When preferences across income groups do diverge, however, I found that the association with policy outcomes persisted for the affluent but disappeared for the middle class and the poor, as the second chart shows. (I used the 90th, 50th and 10th income percentiles to represent these three groups.)

Affluent Americans tend to be more liberal on moral and religiously charged issues like abortion and school prayer, and more conservative on redistributive economic issues, government regulation, and trade policy. If federal policy more equally reflected the preferences of all Americans, we would see a more progressive tax structure, higher unemployment benefits, stronger regulation of business and industry, a more protectionist trade regime, more prayer in public life, and less access to abortion.

On many of these issues, the difference between the affluent and the poor reflects differing degrees of support or opposition rather than a difference in the majority preference. But as the charts suggest (and as I discuss at some length in the book), differences of degree can be as consequential, if not more consequential, than differences in majority preferences. A policy with weak support is modestly more likely to be adopted than one with weak opposition, but a policy with strong support is considerably more likely to be adopted than one with weak support.

These findings suggest that political representation functions reasonably well for the affluent. But the middle-class and the poor are essentially unrepresented (unless they happen to share the preferences of the well-off). In a second post tomorrow, I’ll discuss my more hopeful findings that reveal the (less typical) conditions under which government responsiveness to public preferences is stronger and more equal.


Wonks Anonymous August 13, 2012 at 12:15 pm

What effect does education have on voters’ policy preferences being enacted?

Martin Gilens August 13, 2012 at 1:34 pm

Good question I’ll discus that briefly in my third post.

Gimlet August 13, 2012 at 1:50 pm

Just by intuition, I’m betting this shows that we avoided some nutty populist stuff in trade and other economic areas.

reinhart August 13, 2012 at 2:50 pm

How did you measure specific preferences across income groups ?

How did you measure specific policy outcomes ?

What was your estimated margin of error in those measurements ?

Scott August 13, 2012 at 2:54 pm

In what percentage of your cases do a majority of high-income voters disagree with a majority of middle- or low-income voters?

You note that there seem to be large differences on specific issues (religious and redistributive issues). I’m wondering if you have repeated observations within any single issue category and if you can use this to speak to the robustness of these results. For example, if you have five cases of policy change on abortion, in how many of these cases did income groups disagree and in how many did the high-income group “win” the debate?

PBR August 13, 2012 at 5:33 pm

I second Reinhart’s questions. Also, if available, it would interesting to see the distribution of preferences across the entire income distribution (ie, not only 10-50-90th percentiles).

Also, my understanding is that many (most?) citizens hold a number of policy positions that are contradictory (if they have ‘true’ policy positions at all).
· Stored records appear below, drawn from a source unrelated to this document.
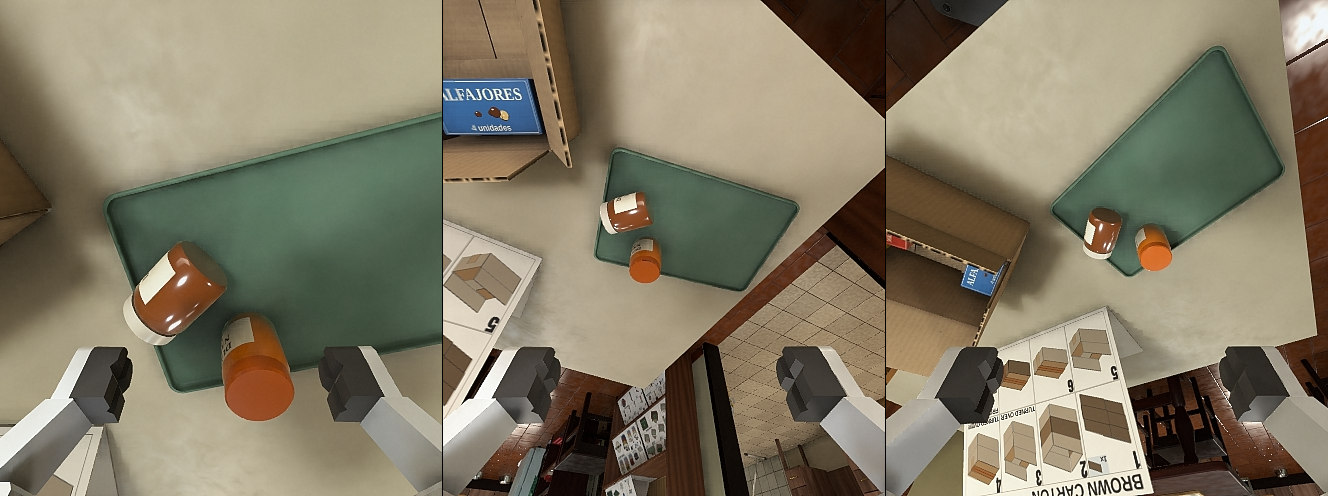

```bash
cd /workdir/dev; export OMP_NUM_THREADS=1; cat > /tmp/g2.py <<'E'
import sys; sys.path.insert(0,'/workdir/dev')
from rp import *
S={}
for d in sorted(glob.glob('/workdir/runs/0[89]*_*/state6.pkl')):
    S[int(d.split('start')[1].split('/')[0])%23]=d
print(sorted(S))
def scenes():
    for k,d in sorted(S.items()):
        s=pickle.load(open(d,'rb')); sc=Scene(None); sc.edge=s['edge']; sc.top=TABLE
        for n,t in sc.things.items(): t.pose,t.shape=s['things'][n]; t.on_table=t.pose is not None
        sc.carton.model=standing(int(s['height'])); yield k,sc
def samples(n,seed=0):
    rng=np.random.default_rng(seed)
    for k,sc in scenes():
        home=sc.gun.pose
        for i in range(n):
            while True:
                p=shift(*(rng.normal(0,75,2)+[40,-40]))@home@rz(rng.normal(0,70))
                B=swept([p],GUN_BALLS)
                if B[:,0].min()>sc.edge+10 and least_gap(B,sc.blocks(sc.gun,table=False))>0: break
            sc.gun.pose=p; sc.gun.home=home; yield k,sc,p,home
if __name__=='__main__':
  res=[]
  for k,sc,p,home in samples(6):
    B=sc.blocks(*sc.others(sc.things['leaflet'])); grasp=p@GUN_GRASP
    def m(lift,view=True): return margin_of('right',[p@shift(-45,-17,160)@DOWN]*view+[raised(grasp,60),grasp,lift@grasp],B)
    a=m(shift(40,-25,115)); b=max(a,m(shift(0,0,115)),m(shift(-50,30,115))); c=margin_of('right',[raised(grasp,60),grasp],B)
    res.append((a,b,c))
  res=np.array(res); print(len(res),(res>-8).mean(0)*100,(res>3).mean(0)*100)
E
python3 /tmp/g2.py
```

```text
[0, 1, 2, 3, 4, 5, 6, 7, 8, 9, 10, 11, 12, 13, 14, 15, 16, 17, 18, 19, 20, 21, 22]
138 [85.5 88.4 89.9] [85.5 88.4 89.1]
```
And relatedly, how do you account for the intensity of people’s policy preferences? Ie, many people simply don’t care at all that much about policy outcomes.

In any case, fascinating work and I look forward to reading your future posts.

Martin Gilens August 13, 2012 at 7:15 pm

Lots of great questions. I’ll try to address some of them in my next two posts and also link to my more extensive discussions of those issues.

Foreign reader August 14, 2012 at 7:28 am

+1 on all questions/requests/comments that eventually rely on being able to access the data, especially since both scales are constructs. To engage fully with the topic and research, it would be so helpful to be able to look at the facts in parallel.

Total August 14, 2012 at 9:35 am

Yeah, jeez, it’d be awesome if he’d written a book or something about this, where he explains in more detail his arguments and data.

LELAND JORDAN August 19, 2012 at 2:05 pm

Have you read THE PRICE OF INEQUALITY by Professor Joseph Stiglitz? He is working in the same area except that he emphasizes the economic system and its contribution to increasing inequality.